Years before Ready Player One, author Neal Stephenson, in his 1992 novel Snow Crash, described a fictional immersive virtual world similar to OASIS, that he called the Metaverse. In this Metaverse, virtual inhabitants could build world features from scratch, creating entire neighborhoods and personae in a way similar to many modern online games.
The technology and culture described in Ready Player One and Snow Crash aren't too farfetched when viewed in light of our own trajectory. AI and automation are rapidly eliminating the need for people to work or even live closely together. Advances in transportation and communication have allowed people to maintain seamless, instantaneous connections with each other anywhere on Earth. The world has become connected in a way that wouldn't have seemed possible just 100 years ago.
This has had a positive impact on most aspects of human society.
Telework is revolutionizing business and commerce.
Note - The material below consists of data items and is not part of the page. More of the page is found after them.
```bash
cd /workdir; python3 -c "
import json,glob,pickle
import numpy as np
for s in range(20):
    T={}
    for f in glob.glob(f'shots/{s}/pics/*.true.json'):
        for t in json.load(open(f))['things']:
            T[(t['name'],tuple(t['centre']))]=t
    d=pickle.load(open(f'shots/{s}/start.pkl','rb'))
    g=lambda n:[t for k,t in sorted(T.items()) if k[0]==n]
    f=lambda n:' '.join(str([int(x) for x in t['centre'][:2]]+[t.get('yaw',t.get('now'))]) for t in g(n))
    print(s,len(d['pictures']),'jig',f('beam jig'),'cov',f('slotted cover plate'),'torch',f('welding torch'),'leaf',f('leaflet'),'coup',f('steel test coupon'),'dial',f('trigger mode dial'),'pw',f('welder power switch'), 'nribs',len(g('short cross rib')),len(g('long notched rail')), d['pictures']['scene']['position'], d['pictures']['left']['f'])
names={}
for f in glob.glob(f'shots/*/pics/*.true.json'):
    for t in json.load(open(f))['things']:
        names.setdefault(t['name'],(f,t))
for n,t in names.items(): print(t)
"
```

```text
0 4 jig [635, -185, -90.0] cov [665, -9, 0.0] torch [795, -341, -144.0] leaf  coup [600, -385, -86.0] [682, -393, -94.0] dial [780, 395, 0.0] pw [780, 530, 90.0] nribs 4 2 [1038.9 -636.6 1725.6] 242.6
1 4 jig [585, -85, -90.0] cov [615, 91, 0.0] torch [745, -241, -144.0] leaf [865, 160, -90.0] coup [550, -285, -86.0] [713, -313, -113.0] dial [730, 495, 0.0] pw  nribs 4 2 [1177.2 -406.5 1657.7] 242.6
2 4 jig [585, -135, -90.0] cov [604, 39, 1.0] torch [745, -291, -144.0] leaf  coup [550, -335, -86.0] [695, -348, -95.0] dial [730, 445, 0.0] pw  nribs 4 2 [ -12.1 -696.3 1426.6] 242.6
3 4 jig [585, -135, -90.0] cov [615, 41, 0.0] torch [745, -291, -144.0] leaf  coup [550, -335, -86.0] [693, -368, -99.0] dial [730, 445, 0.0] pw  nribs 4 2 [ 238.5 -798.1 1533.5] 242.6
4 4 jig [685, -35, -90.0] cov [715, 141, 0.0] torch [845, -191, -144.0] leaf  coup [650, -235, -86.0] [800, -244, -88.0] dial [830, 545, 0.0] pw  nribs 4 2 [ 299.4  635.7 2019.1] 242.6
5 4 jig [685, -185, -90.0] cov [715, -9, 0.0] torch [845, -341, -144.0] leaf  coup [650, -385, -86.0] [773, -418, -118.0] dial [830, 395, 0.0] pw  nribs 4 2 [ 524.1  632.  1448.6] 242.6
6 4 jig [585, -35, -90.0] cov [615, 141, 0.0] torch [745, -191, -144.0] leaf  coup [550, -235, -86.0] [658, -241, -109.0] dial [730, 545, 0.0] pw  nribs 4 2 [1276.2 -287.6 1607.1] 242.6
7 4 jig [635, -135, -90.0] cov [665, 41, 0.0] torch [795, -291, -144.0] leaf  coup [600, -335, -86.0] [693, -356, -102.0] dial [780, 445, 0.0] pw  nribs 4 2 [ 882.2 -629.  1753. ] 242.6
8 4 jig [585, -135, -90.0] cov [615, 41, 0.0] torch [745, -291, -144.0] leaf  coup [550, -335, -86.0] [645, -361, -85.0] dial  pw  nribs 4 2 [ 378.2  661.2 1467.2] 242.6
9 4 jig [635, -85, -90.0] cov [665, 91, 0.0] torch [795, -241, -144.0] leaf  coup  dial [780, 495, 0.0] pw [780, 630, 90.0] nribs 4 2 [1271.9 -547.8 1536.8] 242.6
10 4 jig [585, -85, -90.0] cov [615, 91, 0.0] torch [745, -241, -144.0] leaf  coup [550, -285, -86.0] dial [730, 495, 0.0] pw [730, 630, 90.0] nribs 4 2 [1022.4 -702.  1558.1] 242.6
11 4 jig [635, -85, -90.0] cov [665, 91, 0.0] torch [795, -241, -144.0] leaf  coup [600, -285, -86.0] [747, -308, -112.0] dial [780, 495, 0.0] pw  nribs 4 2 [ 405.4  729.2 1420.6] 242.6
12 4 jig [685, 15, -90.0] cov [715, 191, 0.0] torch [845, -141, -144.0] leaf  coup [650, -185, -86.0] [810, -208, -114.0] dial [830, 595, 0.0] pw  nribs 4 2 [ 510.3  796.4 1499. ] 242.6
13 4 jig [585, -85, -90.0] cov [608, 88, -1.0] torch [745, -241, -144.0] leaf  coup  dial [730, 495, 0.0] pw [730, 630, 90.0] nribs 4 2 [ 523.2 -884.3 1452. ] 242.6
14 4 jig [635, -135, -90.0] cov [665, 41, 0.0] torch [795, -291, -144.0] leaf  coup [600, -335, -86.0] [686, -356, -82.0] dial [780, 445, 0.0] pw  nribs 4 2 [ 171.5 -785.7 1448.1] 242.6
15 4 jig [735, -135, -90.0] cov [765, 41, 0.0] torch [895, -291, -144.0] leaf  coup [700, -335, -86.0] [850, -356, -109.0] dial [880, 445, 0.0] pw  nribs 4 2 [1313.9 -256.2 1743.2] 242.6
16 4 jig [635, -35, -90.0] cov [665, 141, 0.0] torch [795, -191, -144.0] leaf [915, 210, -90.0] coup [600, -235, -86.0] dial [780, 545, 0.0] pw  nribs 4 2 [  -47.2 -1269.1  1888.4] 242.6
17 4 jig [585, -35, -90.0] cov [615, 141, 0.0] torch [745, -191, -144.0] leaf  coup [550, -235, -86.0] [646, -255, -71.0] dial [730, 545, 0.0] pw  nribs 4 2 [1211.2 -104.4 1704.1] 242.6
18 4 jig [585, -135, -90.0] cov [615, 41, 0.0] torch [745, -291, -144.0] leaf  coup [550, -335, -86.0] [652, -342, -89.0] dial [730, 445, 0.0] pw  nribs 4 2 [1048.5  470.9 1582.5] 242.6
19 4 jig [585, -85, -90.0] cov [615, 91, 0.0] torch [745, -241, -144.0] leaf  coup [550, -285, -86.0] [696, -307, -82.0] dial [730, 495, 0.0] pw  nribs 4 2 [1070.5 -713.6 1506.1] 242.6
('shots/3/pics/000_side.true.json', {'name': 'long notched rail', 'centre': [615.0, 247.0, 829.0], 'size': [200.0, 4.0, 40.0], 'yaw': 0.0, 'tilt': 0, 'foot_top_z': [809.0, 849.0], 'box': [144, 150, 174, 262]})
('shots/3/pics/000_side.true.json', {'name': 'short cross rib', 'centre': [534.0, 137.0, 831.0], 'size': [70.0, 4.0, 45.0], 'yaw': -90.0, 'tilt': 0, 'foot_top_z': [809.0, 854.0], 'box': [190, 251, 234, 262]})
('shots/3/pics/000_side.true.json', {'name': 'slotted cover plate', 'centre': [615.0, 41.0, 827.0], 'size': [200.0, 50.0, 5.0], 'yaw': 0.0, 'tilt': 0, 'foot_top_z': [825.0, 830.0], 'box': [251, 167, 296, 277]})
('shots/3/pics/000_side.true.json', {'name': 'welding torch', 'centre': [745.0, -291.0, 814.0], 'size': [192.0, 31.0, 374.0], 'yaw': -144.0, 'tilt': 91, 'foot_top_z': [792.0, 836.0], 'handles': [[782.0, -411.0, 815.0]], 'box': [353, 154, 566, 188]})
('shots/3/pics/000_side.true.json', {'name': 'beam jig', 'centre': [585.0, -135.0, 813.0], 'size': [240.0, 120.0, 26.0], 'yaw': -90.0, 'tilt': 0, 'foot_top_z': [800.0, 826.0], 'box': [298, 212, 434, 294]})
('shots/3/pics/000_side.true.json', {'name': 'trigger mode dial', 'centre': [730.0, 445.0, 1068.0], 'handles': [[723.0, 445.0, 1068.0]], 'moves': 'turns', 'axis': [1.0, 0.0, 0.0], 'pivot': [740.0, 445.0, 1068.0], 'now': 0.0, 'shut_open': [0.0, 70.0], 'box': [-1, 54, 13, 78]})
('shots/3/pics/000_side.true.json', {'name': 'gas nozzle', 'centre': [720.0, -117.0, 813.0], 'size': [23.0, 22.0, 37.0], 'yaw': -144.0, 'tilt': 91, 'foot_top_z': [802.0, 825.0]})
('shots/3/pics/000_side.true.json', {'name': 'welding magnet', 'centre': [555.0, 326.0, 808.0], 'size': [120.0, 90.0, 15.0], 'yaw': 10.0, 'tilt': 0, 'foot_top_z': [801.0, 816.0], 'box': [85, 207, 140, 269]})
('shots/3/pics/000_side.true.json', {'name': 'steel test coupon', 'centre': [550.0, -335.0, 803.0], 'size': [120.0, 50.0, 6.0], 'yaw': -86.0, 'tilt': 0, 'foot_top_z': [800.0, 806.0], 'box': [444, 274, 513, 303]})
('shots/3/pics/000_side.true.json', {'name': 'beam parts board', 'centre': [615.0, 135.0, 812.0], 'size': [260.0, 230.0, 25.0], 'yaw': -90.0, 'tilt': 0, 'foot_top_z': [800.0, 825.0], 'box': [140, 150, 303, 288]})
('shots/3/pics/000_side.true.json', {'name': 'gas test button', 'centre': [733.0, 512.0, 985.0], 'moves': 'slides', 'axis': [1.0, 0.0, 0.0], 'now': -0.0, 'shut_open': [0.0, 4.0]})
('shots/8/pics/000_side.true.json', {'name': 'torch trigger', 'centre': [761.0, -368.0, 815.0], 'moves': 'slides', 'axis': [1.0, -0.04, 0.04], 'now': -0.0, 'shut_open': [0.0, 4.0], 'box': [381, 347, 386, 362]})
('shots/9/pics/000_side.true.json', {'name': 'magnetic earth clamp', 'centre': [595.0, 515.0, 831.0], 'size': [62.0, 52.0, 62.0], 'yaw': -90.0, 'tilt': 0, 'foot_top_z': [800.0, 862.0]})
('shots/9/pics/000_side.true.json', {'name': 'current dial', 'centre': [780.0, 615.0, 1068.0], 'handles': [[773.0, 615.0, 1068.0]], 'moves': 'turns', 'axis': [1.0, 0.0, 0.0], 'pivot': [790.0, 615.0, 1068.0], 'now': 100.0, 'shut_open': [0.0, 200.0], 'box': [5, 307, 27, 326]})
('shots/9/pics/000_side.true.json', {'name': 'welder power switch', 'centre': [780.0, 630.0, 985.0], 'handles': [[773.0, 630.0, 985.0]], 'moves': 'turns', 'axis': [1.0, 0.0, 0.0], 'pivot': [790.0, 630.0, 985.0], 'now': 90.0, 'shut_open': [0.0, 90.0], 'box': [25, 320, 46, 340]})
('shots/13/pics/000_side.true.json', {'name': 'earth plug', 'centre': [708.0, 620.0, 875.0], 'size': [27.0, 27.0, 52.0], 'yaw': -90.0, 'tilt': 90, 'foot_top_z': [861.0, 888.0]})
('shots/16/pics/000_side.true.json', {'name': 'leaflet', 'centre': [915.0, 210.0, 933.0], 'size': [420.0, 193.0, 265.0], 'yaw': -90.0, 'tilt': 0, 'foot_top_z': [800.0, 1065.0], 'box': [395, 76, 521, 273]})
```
A software engineer can live in rural Kansas and work for a tech startup in Stockholm. Home-bound disabled people are becoming gainfully employed at record rates. Dating apps can find your perfect match 3000 miles away. Doctors can perform virtual life-saving surgeries. Making information almost universally available has led to more efficient processes of scientific discovery, education, cultural exchange and sociopolitical reform.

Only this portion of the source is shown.